Scientific classification
- Kingdom: Animalia
- Phylum: Arthropoda
- Clade: Pancrustacea
- Class: Insecta
- Order: Diptera
- Family: Cecidomyiidae
- Genus: Dasineura
- Species: D. oxycoccana
- Binomial name: Dasineura oxycoccana Johnson, 1899

= Dasineura oxycoccana =

- Genus: Dasineura
- Species: oxycoccana
- Authority: Johnson, 1899

Species of gall midge

Dasineura oxycoccana, also known as blueberry gall midge or cranberry tipworm, is a species of gall midge in the family Cecidomyiidae, forming galls on Vaccinium species, notably blueberries and cranberries. It is found all across North America, being reported from Florida up throughout Maine, and west to Oregon. It has also invaded European countries including Italy, Latvia, Lithuania, Netherlands, Poland, Romania, and the UK and also recently invaded Japan and Korea. It can be a serious pest of blueberries, especially in southern states like Georgia and Florida, where it attacks floral buds and vegetative shoots. They can also attack and cause economic harm cranberries, although current research suggests that the blueberry-attacking and cranberry-attacking Dasineura oxycoccana are not truly the same species.

==Description==

Later instar blueberry gall midge larvae inside northern highbush blueberry leaf terminal

Mid instar blueberry gall midge on northern highbush blueberry leaf terminal

Adult Dasineura oxycoccana are small flies, around 2-3 mm long, with an orange abdomen. Larvae are legless maggots that can be found inside flower buds or leaf terminals. Early instar larvae are a translucent white, becoming more opaque white, and eventually maturing reddish in color.

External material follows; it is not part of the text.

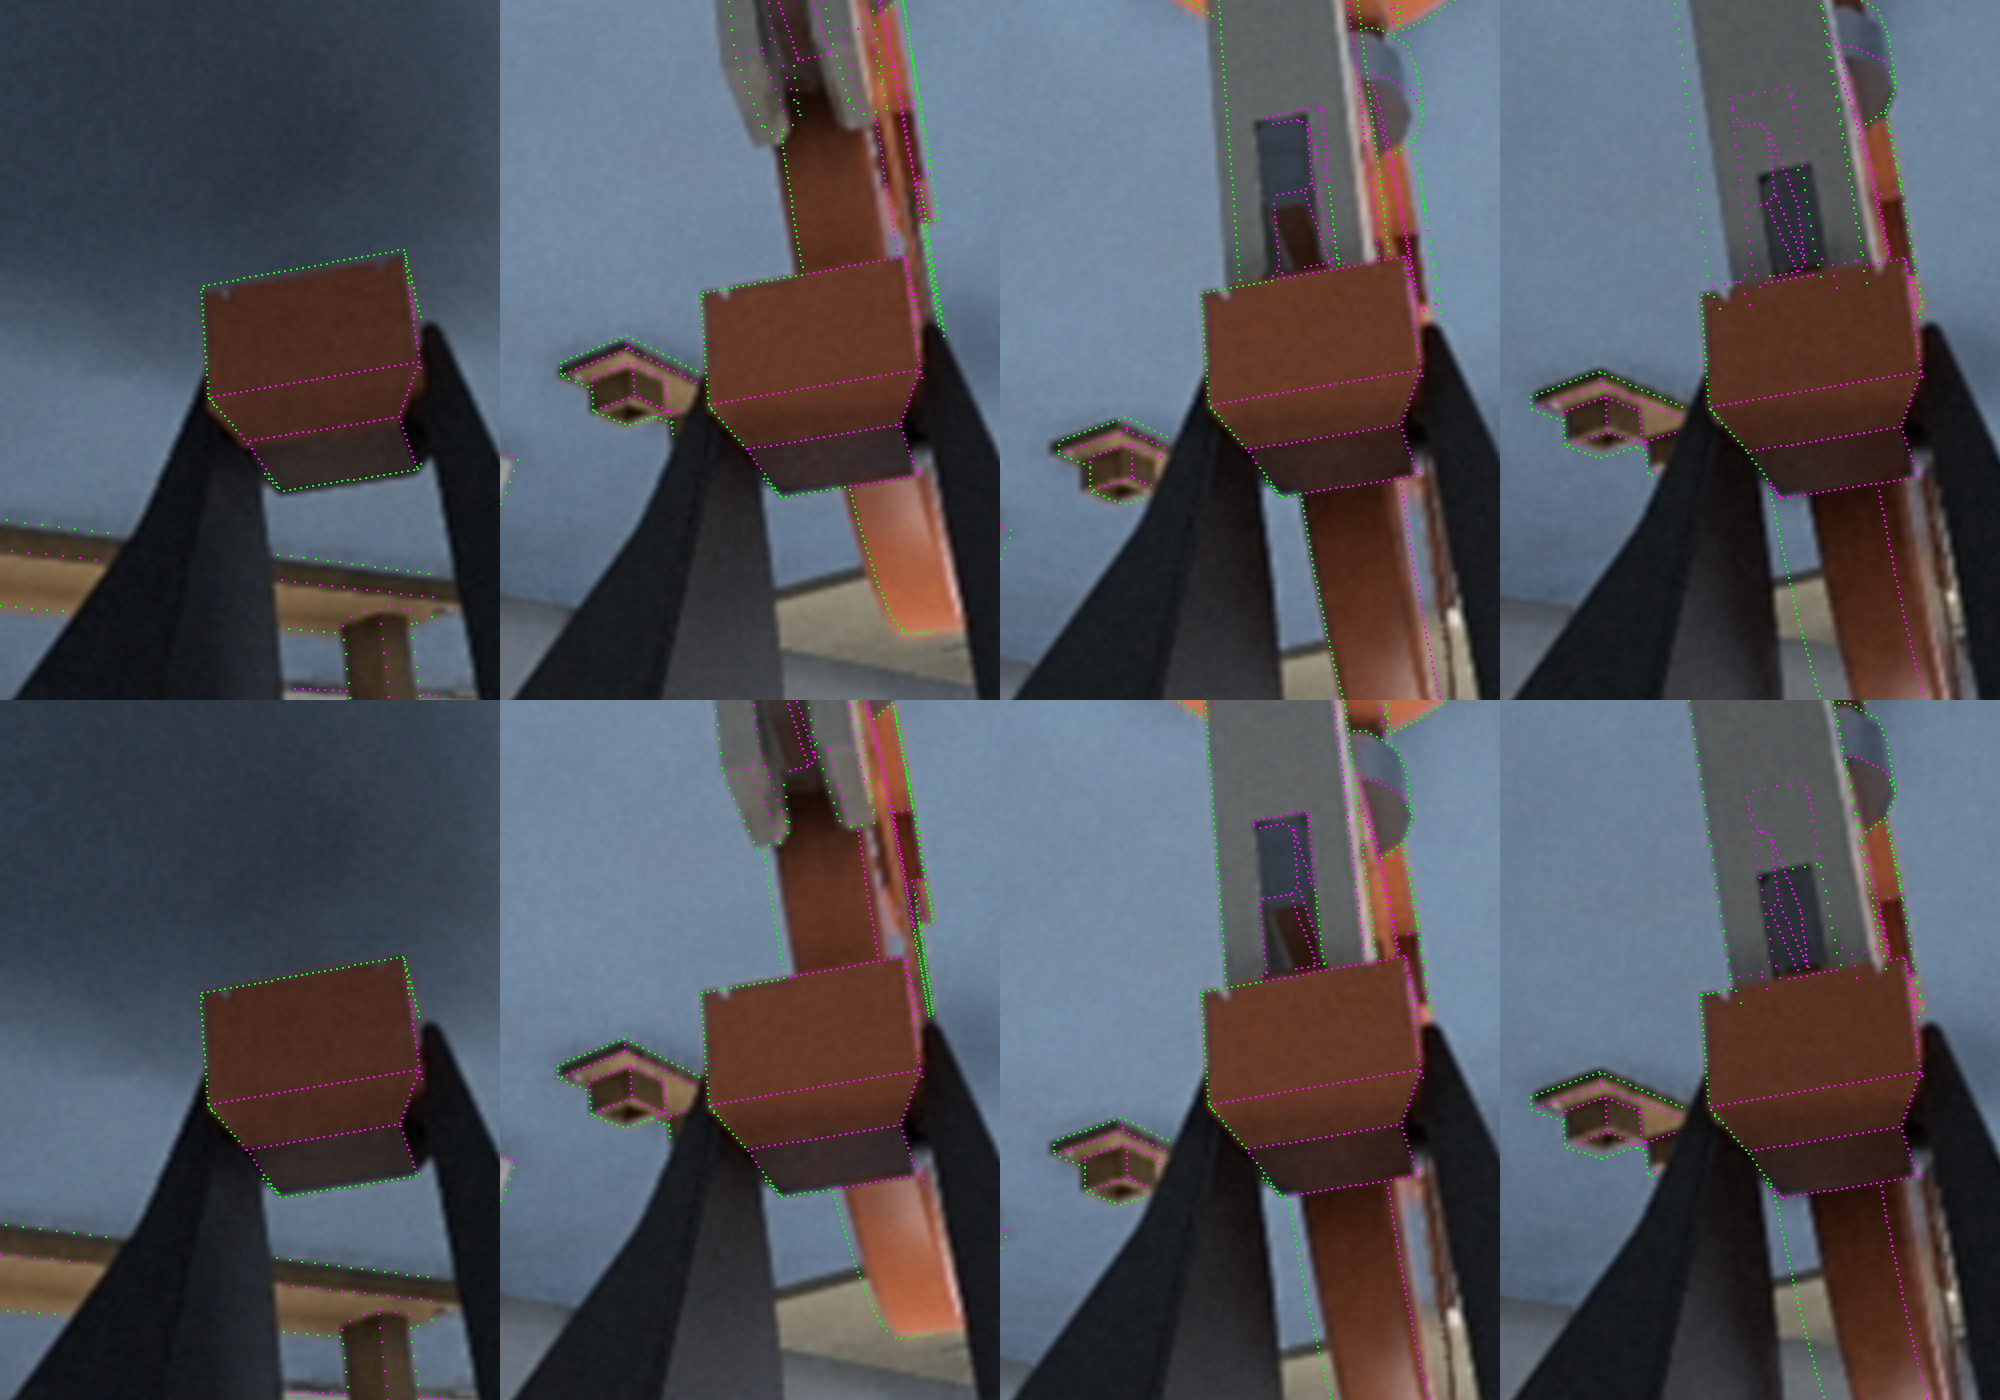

Current research suggests Dasineura oxycoccana to be a cryptic species complex in which those that attack blueberries and those that attack cranberries have unique pheromones, genomes, and phenology, showing possible sympatric speciation. While there is potential for gene flow, blueberry gall midge and cranberry tipworm do not share reproductive behaviors.

==Range==
Dasineura oxycoccana has been reported all across North America, including British Columbia, Florida, Georgia, Maine, Massachusetts, Michigan, Mississippi, New Jersey, Oregon, Wisconsin, and Washington. It has also since invaded into Europe and Asia, and is found in countries such as Japan, Korea, Italy, Latvia, Lithuania, Netherlands, Poland, Romania, and the UK.

==Damage==

Blueberry gall midge larvae on leaf terminal of northern highbush blueberry

Blueberry gall midge damage on northern highbush blueberry leaf terminal

Dasineura oxycoccana is known to attack plants in the genus Vaccinium, with reports on Vaccinium corymbosum (northern highbush blueberry), Vaccinium X darrowii (southern highbush blueberry), Vaccinium angustifolium (lowbush blueberry), Vaccinium virgatum (rabbiteye blueberry), and Vaccinium macrocarpon (large cranberry). In southern regions like Georgia and Florida, it damages flower and vegetative buds, which can lead up to 100% losses. In more northern regions, its phenology does not always align with flowering, and thus often attacks vegetative leaf tips. This leads to curling and distortion of leaf tips and excessive branching. This insect often prefers new growth of the terminals.

==Etymology==
The epithet oxycoccana derives from the subgenus Oxycoccus within Vaccinium, referring to small cranberry species Vaccinium oxycoccos, with oxys meaning sharp or acidic, and kokkos meaning berry or seed, thus describing the sour taste of cranberries.

Blueberry gall midge is the common name of the insect when present in blueberry systems. In cranberries, Dasineura oxycoccana often does not directly attack flowers, instead going for the tender new tips, thus it being called cranberry tipworm in cranberry systems.